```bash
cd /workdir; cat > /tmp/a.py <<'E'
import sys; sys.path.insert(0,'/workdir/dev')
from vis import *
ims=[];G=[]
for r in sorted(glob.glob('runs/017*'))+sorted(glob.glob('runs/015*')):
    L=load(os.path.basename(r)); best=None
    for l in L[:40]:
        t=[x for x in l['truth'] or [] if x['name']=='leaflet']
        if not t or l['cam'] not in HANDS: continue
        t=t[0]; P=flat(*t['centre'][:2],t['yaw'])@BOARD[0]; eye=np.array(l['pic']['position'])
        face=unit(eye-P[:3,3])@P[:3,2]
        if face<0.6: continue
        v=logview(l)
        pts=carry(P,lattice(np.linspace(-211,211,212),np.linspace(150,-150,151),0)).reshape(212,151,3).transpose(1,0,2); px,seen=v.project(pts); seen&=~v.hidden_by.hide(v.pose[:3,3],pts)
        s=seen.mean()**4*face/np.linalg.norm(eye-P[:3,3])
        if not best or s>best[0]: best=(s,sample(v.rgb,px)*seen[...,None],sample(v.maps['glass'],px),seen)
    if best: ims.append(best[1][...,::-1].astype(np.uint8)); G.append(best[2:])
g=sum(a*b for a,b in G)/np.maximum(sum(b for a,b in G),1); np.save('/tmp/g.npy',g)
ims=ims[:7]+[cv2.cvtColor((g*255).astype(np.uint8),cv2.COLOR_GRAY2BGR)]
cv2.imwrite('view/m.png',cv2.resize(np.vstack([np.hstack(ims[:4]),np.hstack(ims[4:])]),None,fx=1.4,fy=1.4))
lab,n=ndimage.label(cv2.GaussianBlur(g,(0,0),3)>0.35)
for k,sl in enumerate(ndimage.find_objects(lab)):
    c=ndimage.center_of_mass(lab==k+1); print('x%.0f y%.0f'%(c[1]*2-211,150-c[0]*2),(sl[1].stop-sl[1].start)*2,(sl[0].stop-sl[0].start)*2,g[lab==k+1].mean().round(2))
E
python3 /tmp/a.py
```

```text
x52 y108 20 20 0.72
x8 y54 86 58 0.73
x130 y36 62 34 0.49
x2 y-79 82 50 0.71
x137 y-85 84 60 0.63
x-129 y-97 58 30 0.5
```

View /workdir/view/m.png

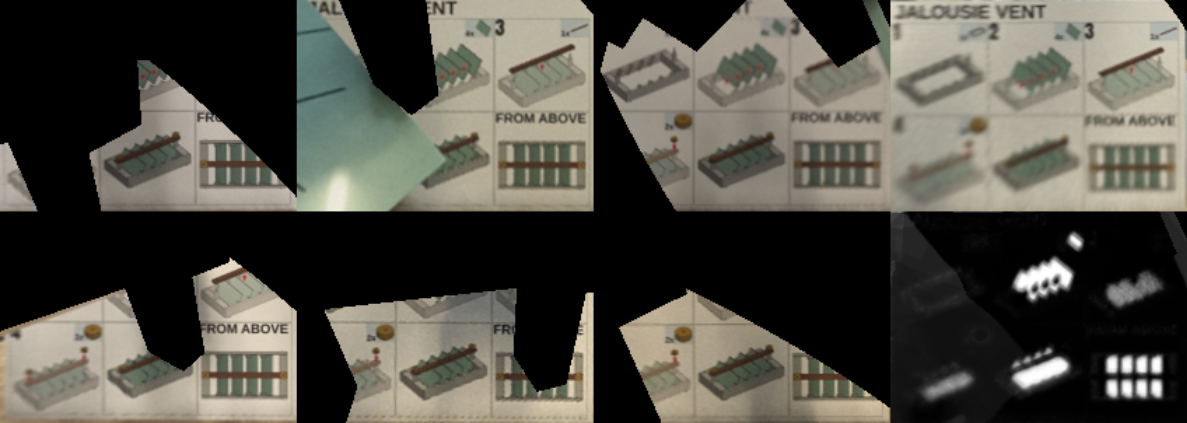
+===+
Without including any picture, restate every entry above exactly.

```bash
cd /workdir; cat > /tmp/a.py <<'E'
import sys; sys.path.insert(0,'/workdir/dev')
from vis import *
ims=[];G=[]
for r in sorted(glob.glob('runs/017*'))+sorted(glob.glob('runs/015*')):
    L=load(os.path.basename(r)); best=None
    for l in L[:40]:
        t=[x for x in l['truth'] or [] if x['name']=='leaflet']
        if not t or l['cam'] not in HANDS: continue
        t=t[0]; P=flat(*t['centre'][:2],t['yaw'])@BOARD[0]; eye=np.array(l['pic']['position'])
        face=unit(eye-P[:3,3])@P[:3,2]
        if face<0.6: continue
        v=logview(l)
        pts=carry(P,lattice(np.linspace(-211,211,212),np.linspace(150,-150,151),0)).reshape(212,151,3).transpose(1,0,2); px,seen=v.project(pts); seen&=~v.hidden_by.hide(v.pose[:3,3],pts)
        s=seen.mean()**4*face/np.linalg.norm(eye-P[:3,3])
        if not best or s>best[0]: best=(s,sample(v.rgb,px)*seen[...,None],sample(v.maps['glass'],px),seen)
    if best: ims.append(best[1][...,::-1].astype(np.uint8)); G.append(best[2:])
g=sum(a*b for a,b in G)/np.maximum(sum(b for a,b in G),1); np.save('/tmp/g.npy',g)
ims=ims[:7]+[cv2.cvtColor((g*255).astype(np.uint8),cv2.COLOR_GRAY2BGR)]
cv2.imwrite('view/m.png',cv2.resize(np.vstack([np.hstack(ims[:4]),np.hstack(ims[4:])]),None,fx=1.4,fy=1.4))
lab,n=ndimage.label(cv2.GaussianBlur(g,(0,0),3)>0.35)
for k,sl in enumerate(ndimage.find_objects(lab)):
    c=ndimage.center_of_mass(lab==k+1); print('x%.0f y%.0f'%(c[1]*2-211,150-c[0]*2),(sl[1].stop-sl[1].start)*2,(sl[0].stop-sl[0].start)*2,g[lab==k+1].mean().round(2))
E
python3 /tmp/a.py
```

```text
x52 y108 20 20 0.72
x8 y54 86 58 0.73
x130 y36 62 34 0.49
x2 y-79 82 50 0.71
x137 y-85 84 60 0.63
x-129 y-97 58 30 0.5
```

View /workdir/view/m.png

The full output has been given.